MSBI Innovation Challenge 2022

18 March 2022

01Some weeks ago, Master in Management participants used disruptive innovation to create business ideas in just three days. From  7th to 9th March, Master in Sustainable Business and Innovation participants had the chance to do the same in the first edition of the MSBI Innovation Challenge. In this three-day competition, participants took part in a disruptive innovation Bootcamp class by putting into practice three principles of disruptive innovation: making de impossible possible, the exclusive inclusive, and the inaccessible the accessible.

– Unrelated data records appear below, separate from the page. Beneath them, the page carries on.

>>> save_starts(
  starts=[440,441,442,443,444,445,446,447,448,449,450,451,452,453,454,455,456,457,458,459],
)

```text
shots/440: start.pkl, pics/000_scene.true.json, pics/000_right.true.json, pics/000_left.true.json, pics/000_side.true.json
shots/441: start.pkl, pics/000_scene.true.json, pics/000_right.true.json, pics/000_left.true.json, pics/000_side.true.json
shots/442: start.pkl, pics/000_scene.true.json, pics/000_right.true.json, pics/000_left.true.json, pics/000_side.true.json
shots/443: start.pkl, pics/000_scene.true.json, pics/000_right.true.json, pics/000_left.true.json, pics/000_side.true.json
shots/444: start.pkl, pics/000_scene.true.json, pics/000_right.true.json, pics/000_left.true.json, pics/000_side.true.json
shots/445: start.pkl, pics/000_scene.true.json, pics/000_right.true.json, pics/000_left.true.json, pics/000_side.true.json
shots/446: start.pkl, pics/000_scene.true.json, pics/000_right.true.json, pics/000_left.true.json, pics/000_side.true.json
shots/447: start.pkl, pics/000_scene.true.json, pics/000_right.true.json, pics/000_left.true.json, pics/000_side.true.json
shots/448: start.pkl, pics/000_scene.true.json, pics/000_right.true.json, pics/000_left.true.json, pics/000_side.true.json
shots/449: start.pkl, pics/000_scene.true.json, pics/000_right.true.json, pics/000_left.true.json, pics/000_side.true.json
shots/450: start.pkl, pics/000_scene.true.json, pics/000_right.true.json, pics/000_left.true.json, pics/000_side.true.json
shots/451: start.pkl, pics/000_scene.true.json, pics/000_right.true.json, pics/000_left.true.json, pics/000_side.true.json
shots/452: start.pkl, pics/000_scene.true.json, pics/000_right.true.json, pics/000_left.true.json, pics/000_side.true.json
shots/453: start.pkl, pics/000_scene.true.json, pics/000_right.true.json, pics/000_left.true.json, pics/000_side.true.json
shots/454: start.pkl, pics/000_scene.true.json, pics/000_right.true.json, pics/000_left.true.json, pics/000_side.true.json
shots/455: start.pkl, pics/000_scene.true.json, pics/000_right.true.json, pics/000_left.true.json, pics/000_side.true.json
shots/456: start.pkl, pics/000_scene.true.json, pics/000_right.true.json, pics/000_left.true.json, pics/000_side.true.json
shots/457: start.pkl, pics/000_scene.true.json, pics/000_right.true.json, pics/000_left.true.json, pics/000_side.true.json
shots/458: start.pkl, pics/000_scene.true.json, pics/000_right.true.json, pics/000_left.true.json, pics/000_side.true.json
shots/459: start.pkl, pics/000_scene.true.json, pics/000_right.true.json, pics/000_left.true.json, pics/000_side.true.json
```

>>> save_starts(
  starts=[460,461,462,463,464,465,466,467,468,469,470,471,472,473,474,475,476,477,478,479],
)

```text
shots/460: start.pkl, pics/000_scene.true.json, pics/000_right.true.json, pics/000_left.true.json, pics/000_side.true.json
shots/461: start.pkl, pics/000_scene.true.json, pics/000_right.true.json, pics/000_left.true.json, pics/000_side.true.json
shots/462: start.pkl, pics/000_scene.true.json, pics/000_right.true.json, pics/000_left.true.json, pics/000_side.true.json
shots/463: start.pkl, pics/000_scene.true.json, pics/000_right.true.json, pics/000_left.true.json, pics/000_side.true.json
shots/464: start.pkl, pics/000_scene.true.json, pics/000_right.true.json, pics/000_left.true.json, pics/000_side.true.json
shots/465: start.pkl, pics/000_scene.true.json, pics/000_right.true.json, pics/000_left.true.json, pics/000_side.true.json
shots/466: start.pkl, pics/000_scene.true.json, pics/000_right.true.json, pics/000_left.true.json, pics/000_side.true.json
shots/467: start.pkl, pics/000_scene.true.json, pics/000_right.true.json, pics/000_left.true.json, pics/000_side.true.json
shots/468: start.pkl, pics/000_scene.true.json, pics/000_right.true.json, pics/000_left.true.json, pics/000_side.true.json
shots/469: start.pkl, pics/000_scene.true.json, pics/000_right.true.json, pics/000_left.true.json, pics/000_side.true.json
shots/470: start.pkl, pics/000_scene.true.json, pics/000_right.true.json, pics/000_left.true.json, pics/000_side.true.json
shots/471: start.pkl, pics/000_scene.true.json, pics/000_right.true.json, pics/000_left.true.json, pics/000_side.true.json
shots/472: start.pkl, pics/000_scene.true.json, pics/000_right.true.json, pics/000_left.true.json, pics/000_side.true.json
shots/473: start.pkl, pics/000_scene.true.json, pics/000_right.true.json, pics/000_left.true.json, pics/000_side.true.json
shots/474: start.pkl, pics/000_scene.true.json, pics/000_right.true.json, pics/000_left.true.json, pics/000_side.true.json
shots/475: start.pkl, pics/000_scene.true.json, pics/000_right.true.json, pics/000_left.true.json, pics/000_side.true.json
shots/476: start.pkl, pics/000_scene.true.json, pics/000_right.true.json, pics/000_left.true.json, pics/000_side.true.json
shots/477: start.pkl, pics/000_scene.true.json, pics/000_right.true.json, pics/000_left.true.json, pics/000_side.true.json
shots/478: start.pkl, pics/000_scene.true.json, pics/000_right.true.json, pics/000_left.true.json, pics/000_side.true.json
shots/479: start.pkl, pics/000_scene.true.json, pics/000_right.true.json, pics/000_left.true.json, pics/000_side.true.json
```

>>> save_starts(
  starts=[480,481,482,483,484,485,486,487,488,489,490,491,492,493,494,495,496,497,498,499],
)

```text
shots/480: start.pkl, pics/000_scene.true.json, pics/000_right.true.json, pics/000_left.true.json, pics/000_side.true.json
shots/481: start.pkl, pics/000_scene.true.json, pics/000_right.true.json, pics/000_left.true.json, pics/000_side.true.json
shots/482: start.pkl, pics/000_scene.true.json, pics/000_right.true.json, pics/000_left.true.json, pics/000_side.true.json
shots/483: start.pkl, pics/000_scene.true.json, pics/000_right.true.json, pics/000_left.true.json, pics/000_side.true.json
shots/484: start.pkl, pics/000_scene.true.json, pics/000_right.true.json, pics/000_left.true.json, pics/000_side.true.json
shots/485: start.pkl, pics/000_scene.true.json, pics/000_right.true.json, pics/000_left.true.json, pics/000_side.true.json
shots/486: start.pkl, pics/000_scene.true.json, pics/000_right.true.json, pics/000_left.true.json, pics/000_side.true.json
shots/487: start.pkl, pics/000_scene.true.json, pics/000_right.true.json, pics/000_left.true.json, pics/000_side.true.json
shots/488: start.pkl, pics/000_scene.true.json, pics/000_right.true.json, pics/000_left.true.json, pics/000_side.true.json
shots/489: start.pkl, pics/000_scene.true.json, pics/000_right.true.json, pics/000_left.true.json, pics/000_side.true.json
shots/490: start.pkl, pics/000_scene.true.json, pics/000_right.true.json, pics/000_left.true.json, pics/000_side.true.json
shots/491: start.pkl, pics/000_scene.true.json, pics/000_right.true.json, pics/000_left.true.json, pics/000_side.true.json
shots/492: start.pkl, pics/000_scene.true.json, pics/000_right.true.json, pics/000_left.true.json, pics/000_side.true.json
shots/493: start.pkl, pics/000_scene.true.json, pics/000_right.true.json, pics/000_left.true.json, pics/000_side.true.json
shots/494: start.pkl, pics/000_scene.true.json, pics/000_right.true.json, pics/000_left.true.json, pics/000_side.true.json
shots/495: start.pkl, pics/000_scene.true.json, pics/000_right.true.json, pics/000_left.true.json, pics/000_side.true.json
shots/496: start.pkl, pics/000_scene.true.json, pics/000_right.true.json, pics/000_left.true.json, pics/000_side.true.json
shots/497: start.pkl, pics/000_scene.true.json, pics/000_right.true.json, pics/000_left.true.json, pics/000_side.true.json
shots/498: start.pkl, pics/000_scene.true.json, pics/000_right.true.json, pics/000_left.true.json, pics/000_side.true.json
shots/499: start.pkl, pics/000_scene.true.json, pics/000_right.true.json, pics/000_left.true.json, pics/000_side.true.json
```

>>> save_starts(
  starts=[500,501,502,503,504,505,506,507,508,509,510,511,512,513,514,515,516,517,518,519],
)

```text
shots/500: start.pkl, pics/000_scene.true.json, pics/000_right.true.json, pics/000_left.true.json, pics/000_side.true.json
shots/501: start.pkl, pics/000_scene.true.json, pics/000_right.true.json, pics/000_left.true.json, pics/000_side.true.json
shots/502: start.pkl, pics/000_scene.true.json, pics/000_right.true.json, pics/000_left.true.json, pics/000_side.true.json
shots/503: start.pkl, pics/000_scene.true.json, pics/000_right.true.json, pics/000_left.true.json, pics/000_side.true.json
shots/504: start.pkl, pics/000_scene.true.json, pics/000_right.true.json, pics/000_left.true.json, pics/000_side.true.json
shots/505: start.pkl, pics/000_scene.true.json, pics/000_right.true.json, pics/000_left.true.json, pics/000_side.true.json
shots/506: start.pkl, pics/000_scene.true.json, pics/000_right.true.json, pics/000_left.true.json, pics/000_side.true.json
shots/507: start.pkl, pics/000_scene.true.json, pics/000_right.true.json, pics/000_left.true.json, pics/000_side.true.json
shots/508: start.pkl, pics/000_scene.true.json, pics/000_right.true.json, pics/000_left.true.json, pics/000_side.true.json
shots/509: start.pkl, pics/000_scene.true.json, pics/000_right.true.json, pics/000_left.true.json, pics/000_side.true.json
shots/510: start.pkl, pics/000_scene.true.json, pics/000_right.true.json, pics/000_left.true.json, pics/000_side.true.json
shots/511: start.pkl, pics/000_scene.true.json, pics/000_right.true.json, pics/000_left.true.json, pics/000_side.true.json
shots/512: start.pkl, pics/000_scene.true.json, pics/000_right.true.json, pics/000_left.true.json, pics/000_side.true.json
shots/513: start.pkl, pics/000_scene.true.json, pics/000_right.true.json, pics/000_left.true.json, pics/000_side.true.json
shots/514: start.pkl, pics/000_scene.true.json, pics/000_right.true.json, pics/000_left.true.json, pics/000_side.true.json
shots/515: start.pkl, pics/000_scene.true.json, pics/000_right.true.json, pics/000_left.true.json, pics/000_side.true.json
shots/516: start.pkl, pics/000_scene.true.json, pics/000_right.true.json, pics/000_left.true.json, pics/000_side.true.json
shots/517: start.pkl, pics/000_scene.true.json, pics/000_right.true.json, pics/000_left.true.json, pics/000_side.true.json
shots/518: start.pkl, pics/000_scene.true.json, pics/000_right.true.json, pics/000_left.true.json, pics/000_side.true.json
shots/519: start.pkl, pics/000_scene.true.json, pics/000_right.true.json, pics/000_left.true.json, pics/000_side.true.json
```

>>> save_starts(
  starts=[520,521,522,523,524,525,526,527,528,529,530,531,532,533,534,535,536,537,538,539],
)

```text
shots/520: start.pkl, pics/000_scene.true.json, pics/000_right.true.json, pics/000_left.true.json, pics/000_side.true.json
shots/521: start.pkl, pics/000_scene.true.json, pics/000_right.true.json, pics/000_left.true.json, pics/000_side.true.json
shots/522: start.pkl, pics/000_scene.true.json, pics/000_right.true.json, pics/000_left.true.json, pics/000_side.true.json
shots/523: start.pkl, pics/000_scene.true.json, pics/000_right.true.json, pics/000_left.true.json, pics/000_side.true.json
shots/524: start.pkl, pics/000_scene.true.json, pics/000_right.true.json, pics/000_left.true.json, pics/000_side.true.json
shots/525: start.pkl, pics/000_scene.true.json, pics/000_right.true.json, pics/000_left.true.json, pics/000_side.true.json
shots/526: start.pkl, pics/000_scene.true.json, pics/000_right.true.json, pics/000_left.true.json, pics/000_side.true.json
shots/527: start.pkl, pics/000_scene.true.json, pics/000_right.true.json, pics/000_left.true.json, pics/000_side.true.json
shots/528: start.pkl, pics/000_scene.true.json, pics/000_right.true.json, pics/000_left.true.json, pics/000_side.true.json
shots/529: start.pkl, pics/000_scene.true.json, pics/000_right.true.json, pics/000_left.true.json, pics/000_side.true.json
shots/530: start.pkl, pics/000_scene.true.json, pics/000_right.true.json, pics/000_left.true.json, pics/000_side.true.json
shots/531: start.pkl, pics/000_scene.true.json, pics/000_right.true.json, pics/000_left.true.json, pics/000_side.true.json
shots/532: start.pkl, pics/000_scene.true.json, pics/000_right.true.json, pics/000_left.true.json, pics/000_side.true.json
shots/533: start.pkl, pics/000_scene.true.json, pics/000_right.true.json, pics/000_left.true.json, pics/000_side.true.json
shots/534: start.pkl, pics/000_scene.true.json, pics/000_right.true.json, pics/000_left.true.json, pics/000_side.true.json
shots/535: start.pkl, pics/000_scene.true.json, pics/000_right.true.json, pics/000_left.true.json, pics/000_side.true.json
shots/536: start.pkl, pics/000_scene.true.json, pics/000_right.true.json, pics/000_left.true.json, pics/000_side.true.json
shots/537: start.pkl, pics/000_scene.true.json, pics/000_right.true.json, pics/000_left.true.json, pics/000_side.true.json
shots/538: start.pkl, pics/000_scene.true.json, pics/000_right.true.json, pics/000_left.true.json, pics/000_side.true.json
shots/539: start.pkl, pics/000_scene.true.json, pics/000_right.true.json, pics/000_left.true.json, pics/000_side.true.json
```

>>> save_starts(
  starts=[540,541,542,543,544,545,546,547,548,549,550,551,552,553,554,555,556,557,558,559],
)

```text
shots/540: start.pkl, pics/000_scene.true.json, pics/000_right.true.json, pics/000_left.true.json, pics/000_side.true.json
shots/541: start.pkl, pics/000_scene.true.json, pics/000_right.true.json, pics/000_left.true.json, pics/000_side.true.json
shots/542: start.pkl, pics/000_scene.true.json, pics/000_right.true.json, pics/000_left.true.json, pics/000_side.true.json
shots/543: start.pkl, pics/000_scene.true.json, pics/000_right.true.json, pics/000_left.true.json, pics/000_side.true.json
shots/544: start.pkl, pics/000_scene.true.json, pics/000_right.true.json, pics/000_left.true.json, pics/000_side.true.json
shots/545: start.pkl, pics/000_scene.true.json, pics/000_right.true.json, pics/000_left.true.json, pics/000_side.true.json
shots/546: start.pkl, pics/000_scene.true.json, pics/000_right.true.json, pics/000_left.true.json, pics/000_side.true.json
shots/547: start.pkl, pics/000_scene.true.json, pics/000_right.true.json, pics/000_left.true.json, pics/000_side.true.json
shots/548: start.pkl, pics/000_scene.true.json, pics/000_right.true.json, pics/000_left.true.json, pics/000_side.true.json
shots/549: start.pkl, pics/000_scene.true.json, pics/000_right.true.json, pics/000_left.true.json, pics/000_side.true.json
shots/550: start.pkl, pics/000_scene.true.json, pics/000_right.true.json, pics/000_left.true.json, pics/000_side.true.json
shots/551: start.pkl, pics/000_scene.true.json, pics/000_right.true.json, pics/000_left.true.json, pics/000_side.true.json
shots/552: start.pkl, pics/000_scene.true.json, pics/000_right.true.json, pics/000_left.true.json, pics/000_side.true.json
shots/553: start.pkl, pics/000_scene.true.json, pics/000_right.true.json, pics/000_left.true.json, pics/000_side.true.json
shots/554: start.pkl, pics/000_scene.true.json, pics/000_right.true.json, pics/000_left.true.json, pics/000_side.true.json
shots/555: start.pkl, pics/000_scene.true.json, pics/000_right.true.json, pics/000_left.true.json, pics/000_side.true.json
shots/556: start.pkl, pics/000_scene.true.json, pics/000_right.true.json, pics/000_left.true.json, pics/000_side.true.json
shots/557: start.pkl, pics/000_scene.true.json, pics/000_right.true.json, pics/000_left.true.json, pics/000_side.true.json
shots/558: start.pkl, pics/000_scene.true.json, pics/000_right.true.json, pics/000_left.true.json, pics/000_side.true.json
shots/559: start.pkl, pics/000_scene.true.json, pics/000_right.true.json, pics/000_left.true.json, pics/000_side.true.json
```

On the first day of the challenge, Dean Jordi Díaz and  Professor James Haigh gave a warm welcome to the class and introduced the basic framework of disruptive innovation. After that, all of them were inspired by three innovators who are three EADA Alumni:

  • Sana Khouja (International MBA, Class of 2014), CEO & co-Founder of Drink Zeena. This company has disrupted the wine industry because launched the first organic and vegan Spanish canned wine. As Sana told our participants, “We believe that each and every individual has a responsibility to the planet and the society.” Sana has a wide experience in helping other entrepreneurs to develop new businesses, from social projects, to health, initiatives, and wine ventures.
  • Àngel Bou (Executive MBA, Class of 2012), CEO & Co-Founder of Simplr, which is a life-as-a-service platform that transformed the global consumption model for users and companies. As Mr. Bou shared, “We created Simplr for a flexible world -the burden of ownership- and for a sustainable world -powering circular economy-.”
  • Stephanie Hoyle (International MBA, Class of 2017), Venture CEO of Farmauna, an e-pharmacy from Auna which is currently investing in the development of health tech in Peru. She explained that her purpose is to democratize access to quality healthcare in South America. To her, “healthcare in this region is one of the largest bust most underserved markets, and is a once-in-a-century tech disruption.”

Besides, Master in Sustainable Business and Innovation participants were supported by 2 EADA Alumni who acted as mentors and helped them in building their projects and preparing the final pitch:

A unique experience

02To Professor James Haigh, this is a unique experience in different ways: “First of all, we are talking about a less academic experience within an academic context, so it connects with our learning by doing methodology. We are talking about three intense days, like a real Bootcamp, which is applied to an actual business reality. So, working under pressure for such a short amount of time and having to produce so much in teams take them out of their comfort zone and make them grow.”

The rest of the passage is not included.